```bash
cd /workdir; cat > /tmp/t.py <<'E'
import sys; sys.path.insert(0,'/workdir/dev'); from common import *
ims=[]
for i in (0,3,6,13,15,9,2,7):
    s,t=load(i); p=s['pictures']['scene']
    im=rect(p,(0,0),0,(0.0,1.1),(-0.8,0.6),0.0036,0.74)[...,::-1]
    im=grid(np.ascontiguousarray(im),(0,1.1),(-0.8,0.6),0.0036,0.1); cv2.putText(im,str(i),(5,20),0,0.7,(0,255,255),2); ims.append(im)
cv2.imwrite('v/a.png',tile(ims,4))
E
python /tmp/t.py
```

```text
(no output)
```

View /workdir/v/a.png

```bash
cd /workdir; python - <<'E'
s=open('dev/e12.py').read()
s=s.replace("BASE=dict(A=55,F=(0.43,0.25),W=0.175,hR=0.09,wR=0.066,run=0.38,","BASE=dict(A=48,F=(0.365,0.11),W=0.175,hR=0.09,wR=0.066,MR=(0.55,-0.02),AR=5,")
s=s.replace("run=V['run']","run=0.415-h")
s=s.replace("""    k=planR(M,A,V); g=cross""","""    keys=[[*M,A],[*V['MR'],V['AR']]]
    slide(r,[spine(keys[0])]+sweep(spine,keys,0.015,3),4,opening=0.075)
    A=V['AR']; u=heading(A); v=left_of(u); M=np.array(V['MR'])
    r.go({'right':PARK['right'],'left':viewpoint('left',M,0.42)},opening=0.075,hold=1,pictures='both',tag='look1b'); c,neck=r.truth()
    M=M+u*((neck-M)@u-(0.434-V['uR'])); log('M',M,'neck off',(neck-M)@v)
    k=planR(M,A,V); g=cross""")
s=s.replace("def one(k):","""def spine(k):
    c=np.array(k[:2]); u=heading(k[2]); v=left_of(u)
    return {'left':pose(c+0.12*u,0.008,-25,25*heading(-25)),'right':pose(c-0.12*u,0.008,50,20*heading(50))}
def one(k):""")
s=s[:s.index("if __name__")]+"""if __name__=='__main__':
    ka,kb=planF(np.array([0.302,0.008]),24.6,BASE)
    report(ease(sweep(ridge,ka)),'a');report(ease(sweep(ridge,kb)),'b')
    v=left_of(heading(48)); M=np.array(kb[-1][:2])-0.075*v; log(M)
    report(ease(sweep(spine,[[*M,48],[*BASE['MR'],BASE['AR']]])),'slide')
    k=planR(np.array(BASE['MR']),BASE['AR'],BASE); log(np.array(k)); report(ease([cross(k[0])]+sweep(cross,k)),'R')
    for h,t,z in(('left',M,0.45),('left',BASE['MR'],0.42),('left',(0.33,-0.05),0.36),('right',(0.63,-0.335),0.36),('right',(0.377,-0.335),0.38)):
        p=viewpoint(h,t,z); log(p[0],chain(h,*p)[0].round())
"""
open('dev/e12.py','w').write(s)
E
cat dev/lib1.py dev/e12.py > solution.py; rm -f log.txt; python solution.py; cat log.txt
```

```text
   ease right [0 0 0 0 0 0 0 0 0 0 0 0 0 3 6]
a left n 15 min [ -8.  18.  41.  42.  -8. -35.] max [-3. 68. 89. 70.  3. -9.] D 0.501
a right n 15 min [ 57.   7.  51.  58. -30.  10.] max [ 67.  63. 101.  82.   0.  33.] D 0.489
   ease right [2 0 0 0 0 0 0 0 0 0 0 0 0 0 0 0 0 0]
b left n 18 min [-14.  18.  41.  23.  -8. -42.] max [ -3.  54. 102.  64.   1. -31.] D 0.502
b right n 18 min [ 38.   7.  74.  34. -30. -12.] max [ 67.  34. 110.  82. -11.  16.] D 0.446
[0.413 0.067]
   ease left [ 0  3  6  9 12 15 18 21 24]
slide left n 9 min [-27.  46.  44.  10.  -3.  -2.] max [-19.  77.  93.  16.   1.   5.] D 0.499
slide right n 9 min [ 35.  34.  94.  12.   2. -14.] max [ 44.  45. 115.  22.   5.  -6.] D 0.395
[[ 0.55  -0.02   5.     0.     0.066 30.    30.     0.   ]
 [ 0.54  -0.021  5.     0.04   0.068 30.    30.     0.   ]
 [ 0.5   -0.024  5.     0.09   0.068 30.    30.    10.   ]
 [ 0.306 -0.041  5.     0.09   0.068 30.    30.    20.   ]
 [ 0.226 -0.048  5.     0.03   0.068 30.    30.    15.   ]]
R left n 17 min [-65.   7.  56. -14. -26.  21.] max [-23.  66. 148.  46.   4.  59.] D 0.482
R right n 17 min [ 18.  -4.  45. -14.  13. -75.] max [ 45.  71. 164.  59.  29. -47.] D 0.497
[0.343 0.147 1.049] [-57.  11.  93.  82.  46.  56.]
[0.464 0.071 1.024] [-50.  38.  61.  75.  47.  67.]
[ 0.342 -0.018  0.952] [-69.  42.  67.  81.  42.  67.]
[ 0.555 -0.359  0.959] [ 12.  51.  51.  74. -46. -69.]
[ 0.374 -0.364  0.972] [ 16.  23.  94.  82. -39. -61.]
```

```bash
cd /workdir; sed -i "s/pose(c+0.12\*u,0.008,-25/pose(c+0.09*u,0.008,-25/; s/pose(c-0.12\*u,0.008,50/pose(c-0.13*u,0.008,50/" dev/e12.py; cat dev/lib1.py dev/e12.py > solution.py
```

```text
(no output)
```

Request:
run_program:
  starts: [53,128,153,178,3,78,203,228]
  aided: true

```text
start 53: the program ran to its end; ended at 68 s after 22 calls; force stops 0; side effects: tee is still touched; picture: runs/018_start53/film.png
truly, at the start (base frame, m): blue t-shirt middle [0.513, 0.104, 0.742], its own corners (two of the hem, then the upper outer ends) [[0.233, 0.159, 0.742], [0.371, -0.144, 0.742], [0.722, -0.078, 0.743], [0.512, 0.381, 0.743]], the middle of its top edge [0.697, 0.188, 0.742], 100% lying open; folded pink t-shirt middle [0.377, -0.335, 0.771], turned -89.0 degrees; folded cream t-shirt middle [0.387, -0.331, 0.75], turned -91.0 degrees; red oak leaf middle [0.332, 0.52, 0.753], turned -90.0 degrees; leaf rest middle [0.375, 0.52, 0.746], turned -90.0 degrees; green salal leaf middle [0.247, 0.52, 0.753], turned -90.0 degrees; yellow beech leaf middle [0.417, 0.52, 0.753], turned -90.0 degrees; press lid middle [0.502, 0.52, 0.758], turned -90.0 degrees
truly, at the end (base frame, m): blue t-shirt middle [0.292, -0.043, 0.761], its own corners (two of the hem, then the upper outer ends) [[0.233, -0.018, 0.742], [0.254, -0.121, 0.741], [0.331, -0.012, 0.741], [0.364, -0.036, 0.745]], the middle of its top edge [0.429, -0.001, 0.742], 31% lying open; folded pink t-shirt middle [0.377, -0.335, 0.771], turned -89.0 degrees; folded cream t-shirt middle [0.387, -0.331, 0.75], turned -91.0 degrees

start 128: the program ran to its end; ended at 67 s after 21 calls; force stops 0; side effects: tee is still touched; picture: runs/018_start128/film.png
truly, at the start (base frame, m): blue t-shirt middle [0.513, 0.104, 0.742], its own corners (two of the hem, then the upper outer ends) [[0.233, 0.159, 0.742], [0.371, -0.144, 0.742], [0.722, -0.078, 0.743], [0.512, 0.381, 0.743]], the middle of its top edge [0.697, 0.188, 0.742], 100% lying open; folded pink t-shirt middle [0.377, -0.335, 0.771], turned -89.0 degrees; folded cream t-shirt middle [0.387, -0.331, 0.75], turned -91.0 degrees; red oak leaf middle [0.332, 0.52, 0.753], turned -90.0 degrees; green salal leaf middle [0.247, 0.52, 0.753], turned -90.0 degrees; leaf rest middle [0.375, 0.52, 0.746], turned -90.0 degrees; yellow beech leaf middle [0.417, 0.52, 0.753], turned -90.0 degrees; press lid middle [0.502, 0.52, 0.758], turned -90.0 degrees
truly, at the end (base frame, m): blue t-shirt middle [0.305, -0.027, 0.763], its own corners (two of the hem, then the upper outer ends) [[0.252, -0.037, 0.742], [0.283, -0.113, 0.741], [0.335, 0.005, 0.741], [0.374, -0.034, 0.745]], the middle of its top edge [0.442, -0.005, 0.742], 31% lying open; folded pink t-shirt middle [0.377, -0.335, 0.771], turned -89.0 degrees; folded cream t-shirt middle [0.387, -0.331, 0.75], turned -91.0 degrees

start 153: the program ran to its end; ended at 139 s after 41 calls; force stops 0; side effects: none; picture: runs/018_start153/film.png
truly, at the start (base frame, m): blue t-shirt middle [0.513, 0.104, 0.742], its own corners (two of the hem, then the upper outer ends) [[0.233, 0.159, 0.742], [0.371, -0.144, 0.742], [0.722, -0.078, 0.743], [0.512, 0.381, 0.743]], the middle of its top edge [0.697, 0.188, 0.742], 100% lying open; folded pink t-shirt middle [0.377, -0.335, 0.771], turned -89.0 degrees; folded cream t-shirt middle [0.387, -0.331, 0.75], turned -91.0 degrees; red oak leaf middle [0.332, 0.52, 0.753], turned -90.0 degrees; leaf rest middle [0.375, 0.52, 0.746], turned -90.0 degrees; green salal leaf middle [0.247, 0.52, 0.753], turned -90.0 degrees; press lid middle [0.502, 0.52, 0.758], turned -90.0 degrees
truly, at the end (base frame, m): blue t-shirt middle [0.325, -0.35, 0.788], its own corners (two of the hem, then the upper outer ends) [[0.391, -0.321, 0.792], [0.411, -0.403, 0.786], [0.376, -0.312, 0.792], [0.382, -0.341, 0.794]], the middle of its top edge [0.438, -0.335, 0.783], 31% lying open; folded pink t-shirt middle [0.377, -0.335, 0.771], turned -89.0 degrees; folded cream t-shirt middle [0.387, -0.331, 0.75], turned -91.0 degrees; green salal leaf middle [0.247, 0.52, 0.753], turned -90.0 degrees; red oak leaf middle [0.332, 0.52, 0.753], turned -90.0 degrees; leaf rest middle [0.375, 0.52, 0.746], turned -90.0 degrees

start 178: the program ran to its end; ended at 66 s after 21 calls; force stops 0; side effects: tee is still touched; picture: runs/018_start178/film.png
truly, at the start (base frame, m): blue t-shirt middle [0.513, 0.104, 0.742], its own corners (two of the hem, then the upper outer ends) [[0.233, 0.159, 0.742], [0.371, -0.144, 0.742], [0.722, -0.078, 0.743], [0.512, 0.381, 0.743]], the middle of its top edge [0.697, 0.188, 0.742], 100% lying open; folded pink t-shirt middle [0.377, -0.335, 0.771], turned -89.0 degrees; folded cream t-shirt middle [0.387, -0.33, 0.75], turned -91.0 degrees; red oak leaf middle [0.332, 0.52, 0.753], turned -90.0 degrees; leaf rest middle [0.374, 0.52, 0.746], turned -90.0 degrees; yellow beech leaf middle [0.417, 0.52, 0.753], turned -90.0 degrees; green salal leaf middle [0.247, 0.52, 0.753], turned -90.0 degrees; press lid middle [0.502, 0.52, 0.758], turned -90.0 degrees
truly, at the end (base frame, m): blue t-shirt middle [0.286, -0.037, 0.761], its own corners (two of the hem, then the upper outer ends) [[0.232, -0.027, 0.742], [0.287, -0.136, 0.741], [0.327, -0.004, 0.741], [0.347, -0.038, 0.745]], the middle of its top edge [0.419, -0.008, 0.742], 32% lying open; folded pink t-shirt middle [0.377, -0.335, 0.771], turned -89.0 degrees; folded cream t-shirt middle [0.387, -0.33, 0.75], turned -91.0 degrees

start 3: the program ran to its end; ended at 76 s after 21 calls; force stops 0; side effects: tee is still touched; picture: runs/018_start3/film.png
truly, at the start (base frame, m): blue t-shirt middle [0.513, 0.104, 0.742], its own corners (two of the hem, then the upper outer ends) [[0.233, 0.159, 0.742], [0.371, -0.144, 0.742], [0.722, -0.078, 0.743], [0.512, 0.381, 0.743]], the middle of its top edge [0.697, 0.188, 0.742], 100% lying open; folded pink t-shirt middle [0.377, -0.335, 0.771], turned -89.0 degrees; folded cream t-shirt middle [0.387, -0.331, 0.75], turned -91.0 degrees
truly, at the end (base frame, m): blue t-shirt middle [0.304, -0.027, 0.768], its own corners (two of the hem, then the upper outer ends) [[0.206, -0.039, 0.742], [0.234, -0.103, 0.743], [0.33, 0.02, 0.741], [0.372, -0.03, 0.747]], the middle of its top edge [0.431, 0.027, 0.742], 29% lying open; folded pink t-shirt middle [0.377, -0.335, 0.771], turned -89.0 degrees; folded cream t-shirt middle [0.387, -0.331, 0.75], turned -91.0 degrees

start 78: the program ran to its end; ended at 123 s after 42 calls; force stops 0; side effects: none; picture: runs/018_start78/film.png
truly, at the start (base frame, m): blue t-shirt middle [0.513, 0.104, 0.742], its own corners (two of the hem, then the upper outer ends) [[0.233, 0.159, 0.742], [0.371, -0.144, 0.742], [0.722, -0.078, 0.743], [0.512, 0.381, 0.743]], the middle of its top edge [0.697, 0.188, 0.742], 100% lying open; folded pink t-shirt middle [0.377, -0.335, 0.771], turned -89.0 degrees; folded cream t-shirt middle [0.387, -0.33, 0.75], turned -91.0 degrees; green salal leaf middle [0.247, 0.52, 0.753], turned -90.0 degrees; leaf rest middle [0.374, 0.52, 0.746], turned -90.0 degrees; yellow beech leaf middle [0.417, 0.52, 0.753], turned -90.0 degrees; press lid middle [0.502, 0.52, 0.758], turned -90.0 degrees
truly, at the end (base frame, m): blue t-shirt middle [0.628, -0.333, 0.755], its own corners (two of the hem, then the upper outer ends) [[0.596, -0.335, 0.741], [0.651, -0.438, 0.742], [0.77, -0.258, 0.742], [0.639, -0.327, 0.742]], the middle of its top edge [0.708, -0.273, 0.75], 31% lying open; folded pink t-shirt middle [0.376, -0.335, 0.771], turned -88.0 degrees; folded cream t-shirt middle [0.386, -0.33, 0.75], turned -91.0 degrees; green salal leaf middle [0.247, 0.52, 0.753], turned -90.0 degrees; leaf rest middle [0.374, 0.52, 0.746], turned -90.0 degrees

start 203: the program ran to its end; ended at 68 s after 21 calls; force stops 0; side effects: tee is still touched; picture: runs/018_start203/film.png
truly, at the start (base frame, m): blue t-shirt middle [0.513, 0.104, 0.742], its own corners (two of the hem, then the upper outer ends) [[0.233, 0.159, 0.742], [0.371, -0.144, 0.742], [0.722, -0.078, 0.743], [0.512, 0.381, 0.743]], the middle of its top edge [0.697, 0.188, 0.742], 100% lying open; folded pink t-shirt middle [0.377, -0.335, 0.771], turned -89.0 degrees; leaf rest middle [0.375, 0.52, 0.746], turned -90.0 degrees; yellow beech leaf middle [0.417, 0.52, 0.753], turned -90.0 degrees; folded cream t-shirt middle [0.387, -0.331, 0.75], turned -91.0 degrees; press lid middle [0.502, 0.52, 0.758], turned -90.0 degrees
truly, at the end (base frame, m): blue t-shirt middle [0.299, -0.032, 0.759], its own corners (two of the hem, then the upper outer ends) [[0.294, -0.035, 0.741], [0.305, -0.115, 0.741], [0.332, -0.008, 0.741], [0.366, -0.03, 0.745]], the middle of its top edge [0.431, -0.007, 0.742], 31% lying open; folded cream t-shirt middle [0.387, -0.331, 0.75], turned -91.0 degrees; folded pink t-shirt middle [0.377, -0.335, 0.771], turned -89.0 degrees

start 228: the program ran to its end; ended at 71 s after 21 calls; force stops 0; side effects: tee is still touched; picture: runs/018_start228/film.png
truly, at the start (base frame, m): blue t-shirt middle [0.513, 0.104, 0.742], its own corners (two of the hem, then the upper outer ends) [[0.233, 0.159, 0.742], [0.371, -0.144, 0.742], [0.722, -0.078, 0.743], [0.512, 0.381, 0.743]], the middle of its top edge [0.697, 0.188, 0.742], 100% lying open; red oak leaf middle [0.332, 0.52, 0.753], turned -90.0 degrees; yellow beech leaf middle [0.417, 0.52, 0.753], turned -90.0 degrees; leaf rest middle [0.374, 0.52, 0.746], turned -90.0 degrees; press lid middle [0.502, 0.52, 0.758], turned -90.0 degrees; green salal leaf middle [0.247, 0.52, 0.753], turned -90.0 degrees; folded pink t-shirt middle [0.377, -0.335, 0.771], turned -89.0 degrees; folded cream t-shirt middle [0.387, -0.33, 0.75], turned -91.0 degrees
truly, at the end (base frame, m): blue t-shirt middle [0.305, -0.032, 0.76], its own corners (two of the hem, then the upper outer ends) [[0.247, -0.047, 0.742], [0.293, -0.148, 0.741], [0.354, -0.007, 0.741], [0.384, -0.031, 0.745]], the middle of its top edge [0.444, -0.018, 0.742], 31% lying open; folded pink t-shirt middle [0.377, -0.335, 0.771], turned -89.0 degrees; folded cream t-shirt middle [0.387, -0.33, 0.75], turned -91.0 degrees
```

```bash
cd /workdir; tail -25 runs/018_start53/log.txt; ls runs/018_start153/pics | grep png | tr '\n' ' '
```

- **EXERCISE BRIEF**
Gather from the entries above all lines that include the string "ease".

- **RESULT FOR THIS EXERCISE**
    report(ease(sweep(ridge,ka)),'a');report(ease(sweep(ridge,kb)),'b')
    report(ease(sweep(spine,[[*M,48],[*BASE['MR'],BASE['AR']]])),'slide')
    k=planR(np.array(BASE['MR']),BASE['AR'],BASE); log(np.array(k)); report(ease([cross(k[0])]+sweep(cross,k)),'R')
   ease right [0 0 0 0 0 0 0 0 0 0 0 0 0 3 6]
   ease right [2 0 0 0 0 0 0 0 0 0 0 0 0 0 0 0 0 0]
   ease left [ 0  3  6  9 12 15 18 21 24]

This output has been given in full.